— Тощая курица ощипанная, — все так же доброжелательно и почти нежно, как отец родной, продолжил наседать толстяк. — Давай сюда шмотки. Или я шею тебе сверну.
— Гнида толстожопая, — ангельски кротко ответила монахиня, глядя на грабителя невинным взором. — Отлезь, я сказала. Не то этот чудесный вечер закончится для тебя плачевно.
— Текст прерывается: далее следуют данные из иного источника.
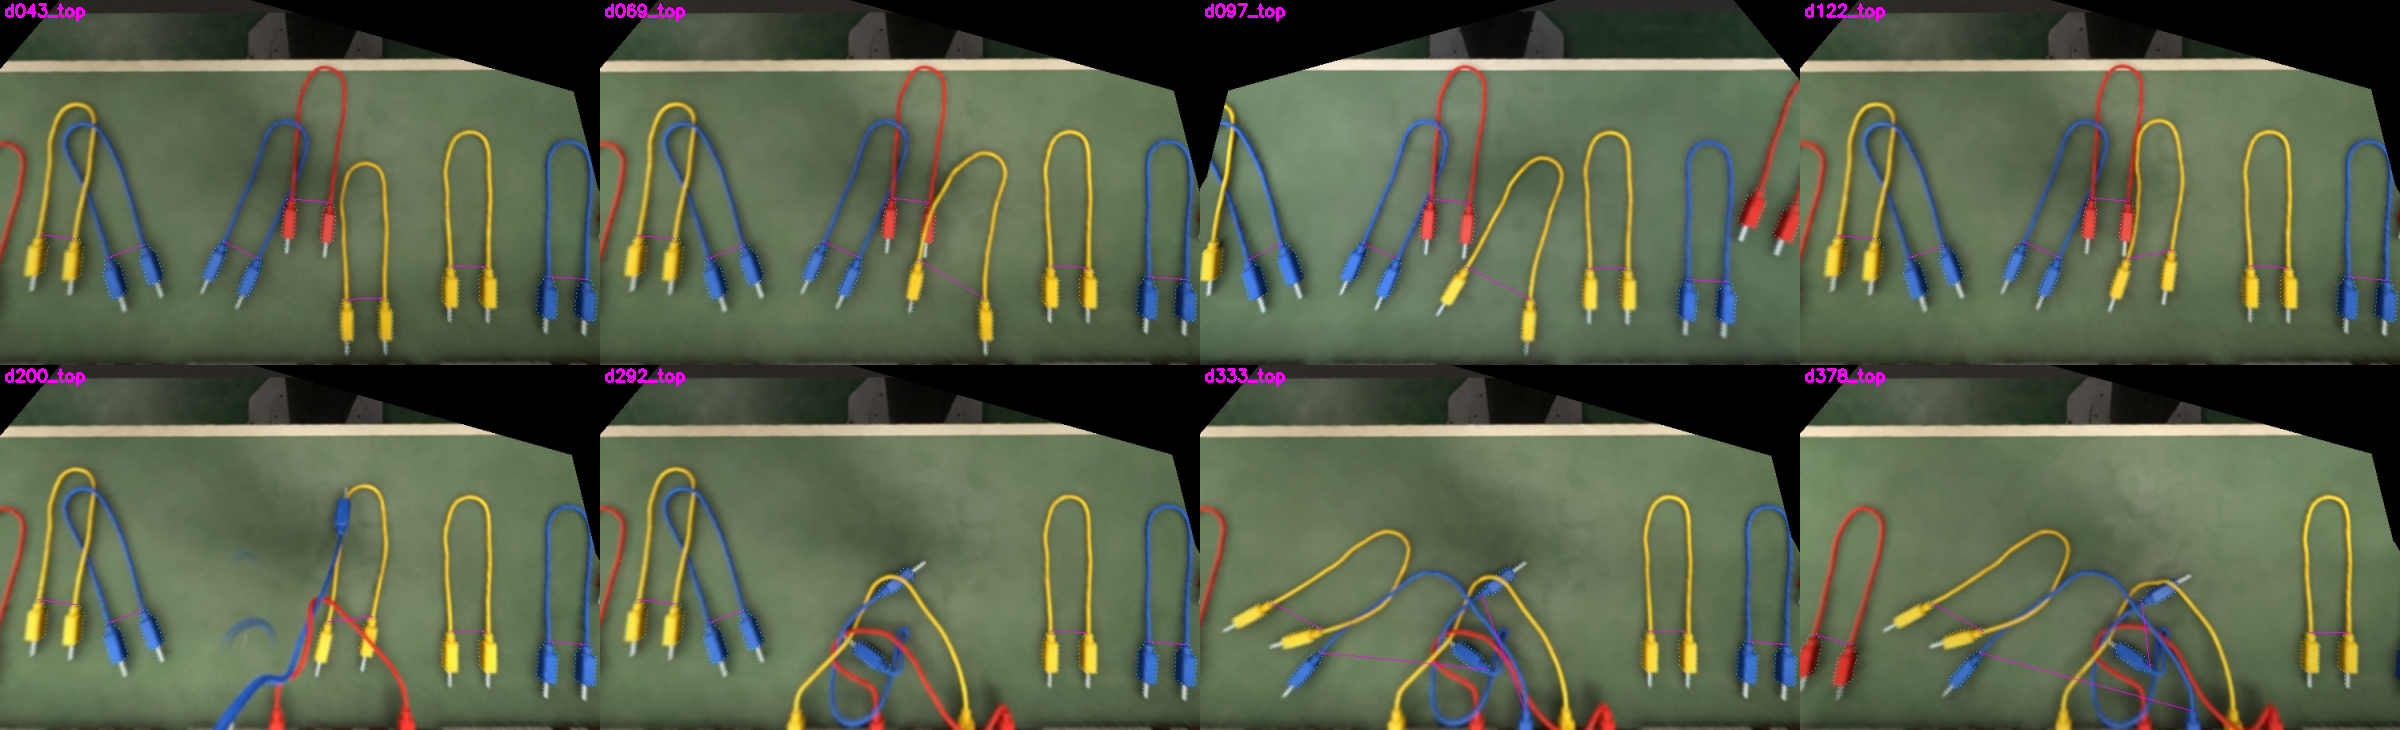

В ее руках, затянутых в кружевные черные перчатки, отчетливо щелкнул взводимый курок, и толстяк, нервно сглотнув, увидел хищное черное дуло пистолета, глядящее в его пузо.
Продев тонкую руку в ручку своего саквояжа, целясь в грабителя, монахиня-ангелочек раздобыла где-то в кармане к превеликому удивлению толстяка хорошую такую сигару и прикусила ее белоснежными ровными зубками.
Щелчком пальцев высекла огонь, прикурила.
Пустила сизую струю дыма в лицо своего визави и рассмеялась.
Его лицо в свете фонарей на мгновение превратилось в пугающую маску, в морду, похожую на уродливое рыло летучей мыши.
— Без глупостей, гнида толстожопая, — грубо и зло процедила монахиня, пыхтя своей сигарой не хуже разводящего пары паровоза. — Не то я кишки из задницы тебе вырву и заставлю сожрать. Понял?
— Ах ты, пигалица…— угрожающе рыкнул толстый, делая шаг вперед.
Это было его роковой ошибкой.
Монахиня, лихо дымя сигарой, вдруг сделалась неуловимой, как кобра.
Никто, наверное, и глазом не успел моргнуть, и понять что-либо, как вдруг толстяк оказался лежащим на перроне, избитый и с окровавленным лицом.
А монахиня сковывала его неповоротливые руки наручниками у него за спиной.
— Презерватив для осла, — хриплым преступным голосом непристойно ругнулась монахиня, упаковывая толстого грабителя. Она нажимала на его спину хрупким коленом так ловко и сильно, что его позвоночник, просевший за много лет перетаскивания чужого тяжелого добра, с хрустом выпрямлялся, позвонки вставали на место. Толстый ревел как бык. — Я яйца тебе вырву, сварю в кипящем масле и в глотку тебе забью.
— Ой, ой, — стенал толстяк.
— Бычачья сраная жопа! Поскули мне еще!
— Больно-о-о!
— Писька чахоточного барана!
— Помогите-е-е! — скулил толстяк, извиваясь от боли и выгибаясь.
— О, да, сейчас тебе помогут!
Сквозь толпу зевак, собравшихся поглазеть на любопытное зрелище, с руганью пробивались два человека. Точнее — один оборотень, зрелый интересный мужчина со смоляными волосами, а второй утонченный юноша в белоснежной сутане.
Сам белесый, как застиранный лоскут, с волнистыми белоснежными волосами и красноглазый.
— Что ж такое, — задыхаясь от быстрого бега, произнес Густав, ибо черноволосого оборотня звали именно так. — Миледи, наши извинения! Не поспели вас встретить, а тут такое…
Монахиня, до того изрыгающая проклятья как демон, деловито упаковывающая грабителя, все еще пыхтела своей сигарой.
Но выражение блаженного покоя уже вернулось в ее глаза, на губах заиграла милая улыбка.
— О, никаких проблем, господа! — проворковала она нежно, глядя с любовью в лицо раскрасневшегося от бега и от смущения Густава. — Ничего страшного, тут дел на пару минут!
— Я всего лишь помочь хотел! — выл из-под ее колена толстый.
На это монашка с ловкостью опытного карманника вдруг продемонстрировала ему увесистый узелок, связанный из грязноватого платка.
— Помочь, — насмешливо повторила она, — как и этим беднягам, владельцам часов и бумажников?
И она развязала узелок.
Там действительно оказались упомянутые предметы.
— Это не мое! — тотчас же нашелся толстый.
— Да брось, Мопс, — насмешливо и снисходительно произнесла монахиня. — Чьи инициалы вышиты на платке? Неужто не твои? Или мне еще поискать в твоих карманах, если тебе мало ворованных часов?